A ‘matinê do pânico’ que matou 71 crianças em um cinema há 90 anos
Robert Pope tinha apenas 7 anos quando presenciou a tragédia do Glen Cinema, em Paisley (Escócia), há 90 anos.
O homem, que hoje tem 97 anos, estava na matinê do dia de Hogmanay (a palavra escocesa para o último dia do ano) em que 71 crianças morreram.
A sala abrigava mais de 600 crianças quando a tela se apagou e alguém gritou “Fogo!”, diz Pope. “Foi isso que causou todo o pânico.”
O alerta aconteceu depois que a fumaça saída de uma lata de filme foi avistada no auditório.
Embora não houvesse fogo, as crianças se assustaram e, ao correr para as saídas, muitas foram pisoteadas ou prensadas contra as portas, que estavam trancadas, na confusão.
A tragédia, ocorrida em 31 de dezembro de 1929, matou um amigo de Pope, Willie Spiers, que estava sentado atrás dele na sala.
Spiers não resistiu aos ferimentos que sofreu durante o pânico no local.
‘Anjo da guarda’
Pope conta que só sobreviveu porque continuou no seu assento durante a confusão.
“Eu estava dormindo profundamente”, diz. “Não vi nada acontecer.

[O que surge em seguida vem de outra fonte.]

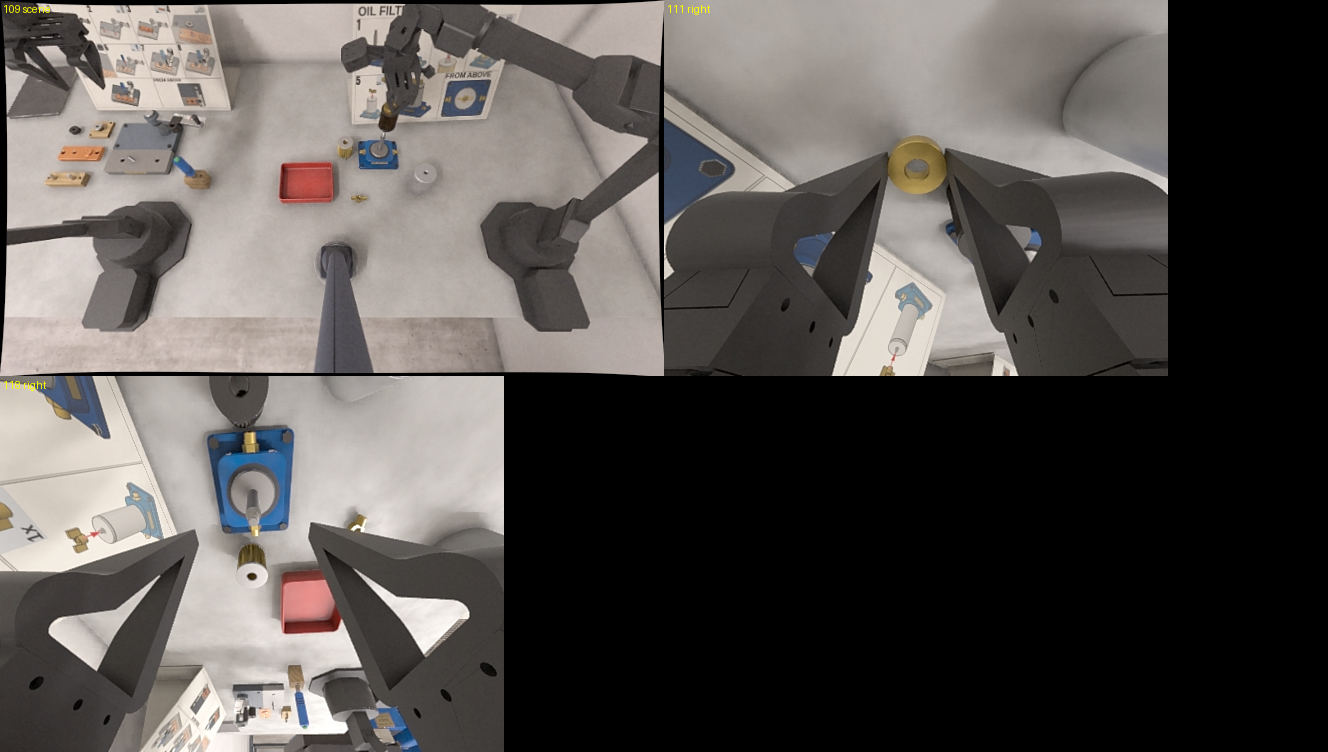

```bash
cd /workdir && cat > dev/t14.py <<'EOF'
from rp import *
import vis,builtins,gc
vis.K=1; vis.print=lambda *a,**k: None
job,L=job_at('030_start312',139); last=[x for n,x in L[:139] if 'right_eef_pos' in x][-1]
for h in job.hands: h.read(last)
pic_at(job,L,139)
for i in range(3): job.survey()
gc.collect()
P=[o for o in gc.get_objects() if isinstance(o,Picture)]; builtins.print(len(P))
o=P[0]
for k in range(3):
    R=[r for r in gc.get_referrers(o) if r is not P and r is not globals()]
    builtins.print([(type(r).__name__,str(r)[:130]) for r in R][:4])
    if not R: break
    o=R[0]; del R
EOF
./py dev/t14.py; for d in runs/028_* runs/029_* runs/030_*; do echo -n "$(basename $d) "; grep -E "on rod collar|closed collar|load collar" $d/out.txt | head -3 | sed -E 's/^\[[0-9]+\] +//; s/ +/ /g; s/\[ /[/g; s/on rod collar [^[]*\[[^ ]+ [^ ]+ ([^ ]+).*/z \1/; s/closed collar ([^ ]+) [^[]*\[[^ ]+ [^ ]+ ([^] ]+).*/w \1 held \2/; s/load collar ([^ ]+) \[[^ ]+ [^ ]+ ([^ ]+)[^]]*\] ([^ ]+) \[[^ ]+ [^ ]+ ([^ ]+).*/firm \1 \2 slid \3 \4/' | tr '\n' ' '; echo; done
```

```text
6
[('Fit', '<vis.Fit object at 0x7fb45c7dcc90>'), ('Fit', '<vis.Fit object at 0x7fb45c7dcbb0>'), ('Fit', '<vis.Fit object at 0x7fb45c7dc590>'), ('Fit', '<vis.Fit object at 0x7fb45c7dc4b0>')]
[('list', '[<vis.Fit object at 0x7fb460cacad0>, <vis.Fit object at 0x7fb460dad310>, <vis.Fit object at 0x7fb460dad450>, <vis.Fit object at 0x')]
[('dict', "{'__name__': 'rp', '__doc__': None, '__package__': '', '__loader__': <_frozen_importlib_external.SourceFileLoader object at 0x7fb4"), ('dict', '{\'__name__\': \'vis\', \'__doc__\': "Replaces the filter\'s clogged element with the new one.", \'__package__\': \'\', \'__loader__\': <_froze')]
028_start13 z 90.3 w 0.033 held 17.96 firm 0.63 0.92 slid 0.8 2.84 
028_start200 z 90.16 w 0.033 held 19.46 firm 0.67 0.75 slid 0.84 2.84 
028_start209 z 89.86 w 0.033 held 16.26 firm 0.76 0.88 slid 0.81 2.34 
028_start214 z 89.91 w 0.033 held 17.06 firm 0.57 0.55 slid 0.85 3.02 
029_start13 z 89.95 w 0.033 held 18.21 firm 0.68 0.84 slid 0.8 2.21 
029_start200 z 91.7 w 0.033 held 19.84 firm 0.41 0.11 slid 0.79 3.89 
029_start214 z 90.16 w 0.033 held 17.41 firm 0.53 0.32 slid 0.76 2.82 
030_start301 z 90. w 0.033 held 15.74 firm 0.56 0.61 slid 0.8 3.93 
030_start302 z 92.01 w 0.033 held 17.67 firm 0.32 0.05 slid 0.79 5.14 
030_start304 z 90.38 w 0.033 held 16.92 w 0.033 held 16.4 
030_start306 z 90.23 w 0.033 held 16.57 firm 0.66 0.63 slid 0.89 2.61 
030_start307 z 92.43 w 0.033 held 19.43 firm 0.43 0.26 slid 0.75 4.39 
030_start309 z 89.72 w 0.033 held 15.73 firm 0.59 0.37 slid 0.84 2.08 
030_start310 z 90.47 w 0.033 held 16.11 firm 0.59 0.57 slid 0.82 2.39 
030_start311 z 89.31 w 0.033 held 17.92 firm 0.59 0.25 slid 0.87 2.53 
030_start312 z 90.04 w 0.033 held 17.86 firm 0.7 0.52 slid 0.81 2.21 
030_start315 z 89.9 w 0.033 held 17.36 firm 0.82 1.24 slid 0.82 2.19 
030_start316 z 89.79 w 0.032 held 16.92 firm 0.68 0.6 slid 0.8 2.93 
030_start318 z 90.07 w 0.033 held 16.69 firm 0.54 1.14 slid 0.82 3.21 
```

As pessoas estavam gritando, em completo desespero.”
Pope conta que foi acordado por um bombeiro, que o orientou a correr para sua mãe em casa.
Para ele, foi seu “anjo da guarda” que o protegeu naquele dia.
Outra sobrevivente, Emily Brown, hoje com 95 anos, tinha 5 quando foi ao cinema com suas duas irmãs, de 3 e 10 anos, para assistir ao filme Desperado Dude.
Brown diz à BBC que, em meio ao pânico, as pessoas no mezanino começaram a pular para o andar de baixo, onde estavam as crianças.
Ele foi salva quando um bombeiro quebrou uma das janelas do auditório e a retirou do local. Suas irmãs também sobreviveram, mas ela perdeu amigos na tragédia.
“Tudo parou naquele dia”, ela diz. “A maioria das pessoas em Paisley perdeu alguém naquele dia. Tivemos sorte, mas muitos não puderam dizer o mesmo.”
Caixa de filme
De acordo com o cineasta Paul Mothersole, que estudou o caso de Paisley por 15 anos, o operador cinematográfico percebeu que saía fumaça de um rolo de filme de nitrato de celulose (material altamente inflamável).
Um inquérito posterior concluiu que isso aconteceu quando a caixa de metal que continha o filme foi colocada sobre uma bateria na sala de projeção.
Acredita-se que a caixa tenha sido retirada do local e colocada num comôdo nos fundos do cinema, de onde a fumaça escapou, invadindo o auditório.
Mothersole, que entrevistou sobreviventes no 75º aniversário da tragédia, disse que foi um adulto que gritou “Fogo!”.
As crianças entraram em pânico e correram para as portas, que não estavam apenas bloqueadas, mas fechadas com cadeado por fora para impedir que pessoas sem ingresso entrassem na sala.
“Era uma panela de pressão”, ele diz. “Ninguém conseguia sair e as pessoas no mezanino não conseguiam descer pelas escadas. Só ficava pior e pior.”
Após algum tempo, um policial conseguiu quebrar o cadeado de uma das portas, mas ainda havia outro problema: as portas abriam para o lado de dentro, e os corpos se acumulavam atrás delas.
Foi preciso forçar a entrada para conseguir mover os corpos e entrar no auditório.
“As pessoas tiveram de passar por cima dos corpos, gritando, para sair”, afirma Mothersole.
O cinema estava cheio por ser Hogmanay. À época, era uma tradição na Escócia limpar a casa no último dia do ano.
“Todas as mães mandavam as crianças saírem para que conseguissem deixar a casa pronta”, afirma Mothersole.
Na sala, havia apenas crianças – de bebês levados por seus irmãos mais velhos a garotos e garotas de cerca de 14 anos.
Muitas famílias perderam mais de um filho.
Em meio à tragédia, os pais foram liberados do trabalho nas fábricas da cidade para ajudarem no resgate, e bondes foram utilizados para levar os feridos ao hospital.
Após o desastre, a lei foi alterada para garantir que os cinemas tivessem mais saídas, com portas antipânico que abrissem para o lado de fora.
O prédio em que ficava o Glen Cinema ainda existe e hoje abriga uma loja de móveis.
Mothersole fez um documentário sobre o desastre para que, segundo ele, mais pessoas tomassem conhecimento dele.